PARIS: A just-completed French training effort involving a number of high-end capabilities has helped prove out new technologies and concepts that will be vital to operations in the Pacific and elsewhere, France’s top Air Force officer tells Breaking Defense.
The Heifara-Wakea event, which wrapped up July 7 with coordinated training between French Rafales and American F-22s operating out of US Pacific Air Force Command’s Joint Base Pearl Harbor-Hickam in Hawaii, was a rousing success, according to Gen. Philippe Lavigne, the Chief of French Air and Space Force (FASF).
The event’s capstone was not the first time the two jets have coordinated training. But the sheer scale and scope of the effort — which included 170 French pilots, flying crews, maintainers and support and logistics specialists, operating three Rafale fighters, two A400M transport aircrafts and one A330 Multi Role Transport Tanker (MRTT) — represented something special, Lavigne said.
“There has been tremendous progress between the two Air Forces in the past years as not only do we train together in increasingly complex scenarios, but we are fighting together whether in the Middle East, the Sahel or in operations such as Hamilton in Syria in 2018,” he told Breaking Defense while traveling back from the Pacific.
Being able to conduct a joint air operation such as the 2018 Syria campaign is not something one should take for granted in the modern threat environment, Lavigne stressed.
‘’There can only be cooperation if there is a true will to cooperate,” he said. “This determination between our two Air Forces have been constantly growing and translates itself today into more and more information sharing, the insertion of active threats in ever more complex exercises and live monitoring and debrief. Today US and French Aviators share the same planning room and the end result can be seen in the skies.”
Challenges of course remain, including one area where Lavigne sees clear need for improvement: ‘’We will not be able to win in the air, nor on the ground or in the seas for that matter, if we do not integrate multidomain capabilities, such as space and cyber.”
Such integration was one of the key focus of this two-part French mission, known as “Heifara-Wakea,” which started in France’s Mont-de-Marsan on June 20th. Over the course of the exercise, French pilots flew two sorties a day and held a readiness rate close to 100%.
The effort started with a long-range training raid from the French main land to Tahiti, which lasted 39 hours (i.e. 9 hours less than initially planned) with only one stop in Travis, California. The raid therefore included a 12 hour trip, which was the longest non-stop Rafale flight ever performed by the French military. It was also the first time such a large number of air assets visited French Polynesia, and the first time that the newest and the most upgraded air assets made the trip: the Rafales came with the Meteor long range missile and the newest AESA radar, the MRTT equipped with the latest L16-JRE (Joint Extension Range) data link and the A400M with a new Maritime Search and Rescue capability.
Lavigne called the effort a “laboratory of Premieres’’ before noting that the training event is a precursor for a 2023 mission that plans to project 20 Rafales and 10 MRTTs 20,000 KM from France, within a 48 hour window.
One of the interesting ‘’firsts’’ that has proven out during the exercise was the testing of the brand new French Air Operation Center, which was recently inaugurated in Lyon.

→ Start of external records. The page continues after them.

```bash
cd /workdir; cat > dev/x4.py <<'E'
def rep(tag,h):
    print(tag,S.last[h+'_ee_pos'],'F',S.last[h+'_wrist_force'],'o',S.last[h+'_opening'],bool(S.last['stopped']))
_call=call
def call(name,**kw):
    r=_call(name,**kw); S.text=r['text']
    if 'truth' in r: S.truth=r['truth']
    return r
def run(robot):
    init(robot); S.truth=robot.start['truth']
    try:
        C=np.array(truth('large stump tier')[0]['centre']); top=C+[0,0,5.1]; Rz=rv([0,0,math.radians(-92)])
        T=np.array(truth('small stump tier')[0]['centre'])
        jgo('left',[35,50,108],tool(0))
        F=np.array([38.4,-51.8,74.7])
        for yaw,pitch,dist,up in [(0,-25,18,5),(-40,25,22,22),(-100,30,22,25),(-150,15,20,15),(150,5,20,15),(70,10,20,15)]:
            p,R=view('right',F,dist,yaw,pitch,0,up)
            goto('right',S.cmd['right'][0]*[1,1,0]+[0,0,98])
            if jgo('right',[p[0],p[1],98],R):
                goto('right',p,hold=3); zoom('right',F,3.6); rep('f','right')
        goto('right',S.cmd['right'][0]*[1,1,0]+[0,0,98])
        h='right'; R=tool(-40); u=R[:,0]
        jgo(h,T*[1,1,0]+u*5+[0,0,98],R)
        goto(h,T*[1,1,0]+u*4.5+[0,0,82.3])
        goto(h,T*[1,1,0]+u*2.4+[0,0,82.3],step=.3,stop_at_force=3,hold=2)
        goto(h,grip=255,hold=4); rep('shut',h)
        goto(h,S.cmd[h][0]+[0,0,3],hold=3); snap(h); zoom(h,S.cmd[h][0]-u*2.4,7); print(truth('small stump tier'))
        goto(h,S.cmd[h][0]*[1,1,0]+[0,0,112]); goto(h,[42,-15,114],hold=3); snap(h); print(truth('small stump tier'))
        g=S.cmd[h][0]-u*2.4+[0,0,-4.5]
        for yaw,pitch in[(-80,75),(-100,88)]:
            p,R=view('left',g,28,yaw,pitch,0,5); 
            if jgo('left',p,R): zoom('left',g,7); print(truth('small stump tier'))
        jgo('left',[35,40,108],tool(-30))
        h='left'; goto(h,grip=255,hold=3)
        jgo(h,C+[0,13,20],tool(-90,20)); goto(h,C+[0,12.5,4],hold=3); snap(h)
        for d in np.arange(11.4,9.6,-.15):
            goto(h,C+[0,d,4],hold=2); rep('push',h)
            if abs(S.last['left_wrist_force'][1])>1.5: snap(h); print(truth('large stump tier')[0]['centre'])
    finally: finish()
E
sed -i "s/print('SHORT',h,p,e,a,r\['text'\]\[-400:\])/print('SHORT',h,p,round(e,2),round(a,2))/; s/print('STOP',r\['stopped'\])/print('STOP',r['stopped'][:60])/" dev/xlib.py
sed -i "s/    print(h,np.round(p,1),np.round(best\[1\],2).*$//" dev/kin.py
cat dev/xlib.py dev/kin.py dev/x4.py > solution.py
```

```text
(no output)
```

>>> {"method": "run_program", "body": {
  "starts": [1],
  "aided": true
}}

Called CAPCO (for ‘’Centre Air de planification et de conduite des opérations’’), the new center was able to order and coordinate an in-depth Scalp strike right upon the arrival of the squadron in Tahiti in a simulated heavily defended anti-access, area denial scenario.
Using the MRTT as a forward C2 asset and a CAPCO relay nod is part of the revolution and the path towards the Future Combat Air System and the new collaborative air warfare doctrine, which is currently being written. As Lavigne noted, CAPCO must be understood in the dual context of the French Air and Space Force command of the NATO Reaction Force in 2022 and of the arrival of the new ACCS (Air Command and Control System) in NATO.
Heifara-Wakea’s purpose, Lavigne said, was three fold. First, to protect “French citizens in our overseas departments and collectivities as well as our interests in the Indo-pacific region in general.” Second, to demonstrate the type of operational credibility needed in high end conflicts. And third, to cooperate with allies in the Pacific and to defend “in particular our freedom of navigation and our right to fly in this increasingly competitive part of the world.”
The cooperation with allies was on full display at the closing event of the exercise, on July 9, when top French and American air officers were joined by Philippe Etienne, the French ambassador to the United States, for the commemoration of the 240th anniversary of the 1781 Revolutionary War victory at Yorktown.
The same day, in Washington D.C., a new roadmap to reinforce an already strong cooperation between US and French special forces was signed by the US Secretary of Defense Lloyd Austin and his French counterpart, Florence Parly.